Each frame has a default font which specifies the default character size for that frame. This size is meant when retrieving or changing the size of a frame in terms of columns or lines (see Size Parameters). It is also used when resizing (see Window Sizes) or splitting (see Splitting Windows) windows.

The terms line height and canonical character height are sometimes used instead of “default character height". Similarly, the terms column width and canonical character width are used instead of “default character width".

function frame-char-height \&optional frame​

function frame-char-width \&optional frame​

These functions return the default height and width of a character in frame, measured in pixels. Together, these values establish the size of the default font on frame. The values depend on the choice of font for frame, see Font and Color Parameters.

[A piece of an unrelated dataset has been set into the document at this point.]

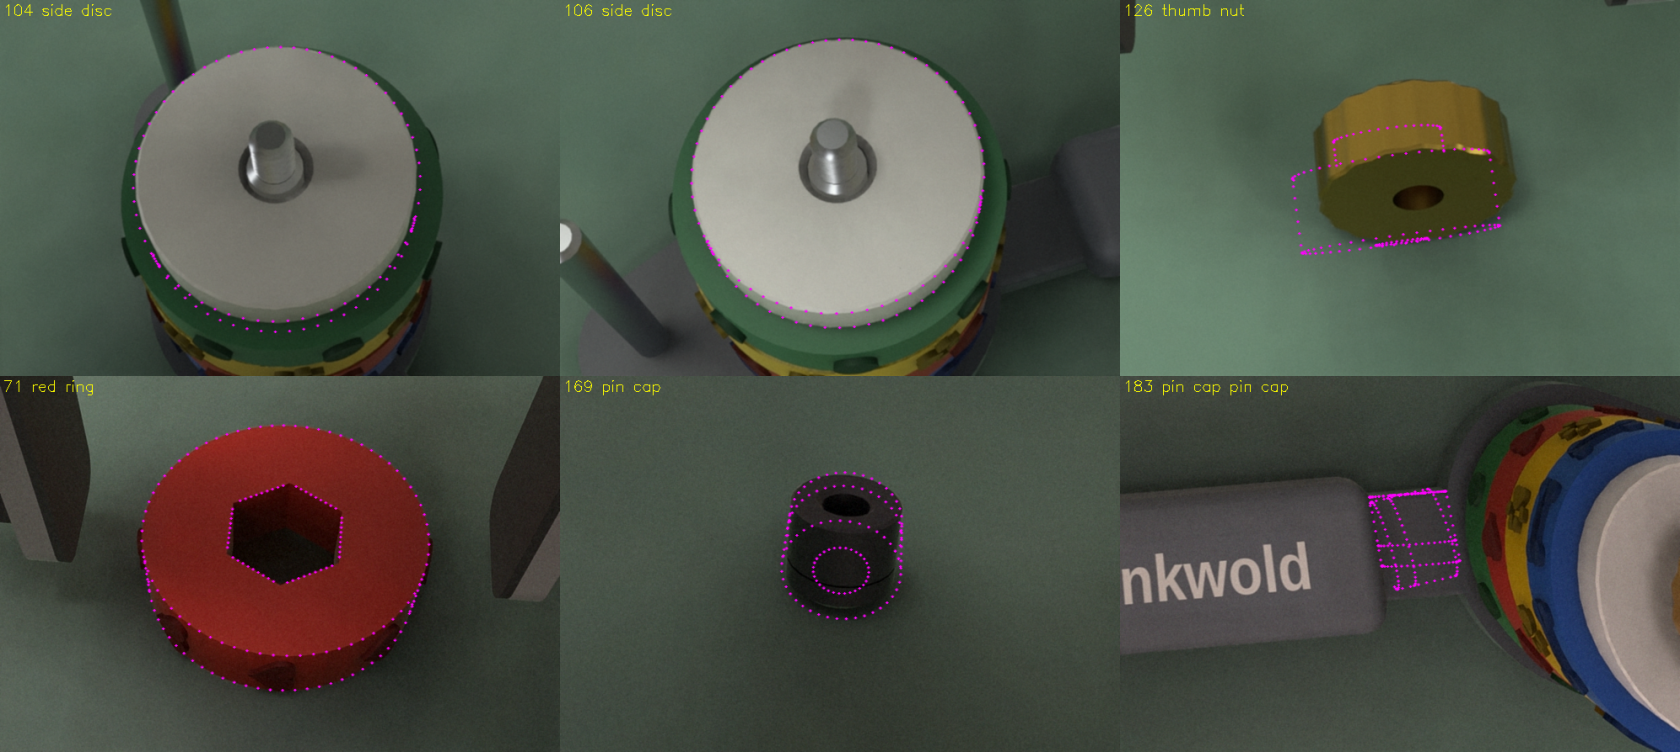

The default font can be also set directly with the following function:

command set-frame-font font \&optional keep-size frames​

This sets the default font to font. When called interactively, it prompts for the name of a font, and uses that font on the selected frame. When called from Lisp, font should be a font name (a string), a font object, font entity, or a font spec.

If the optional argument keep-size is nil, this keeps the number of frame lines and columns fixed. (If non-nil, the option frame-inhibit-implied-resize described in the next section will override this.) If keep-size is non-nil (or with a prefix argument), it tries to keep the size of the display area of the current frame fixed by adjusting the number of lines and columns.

If the optional argument frames is nil, this applies the font to the selected frame only. If frames is non-nil, it should be a list of frames to act upon, or t meaning all existing and all future graphical frames.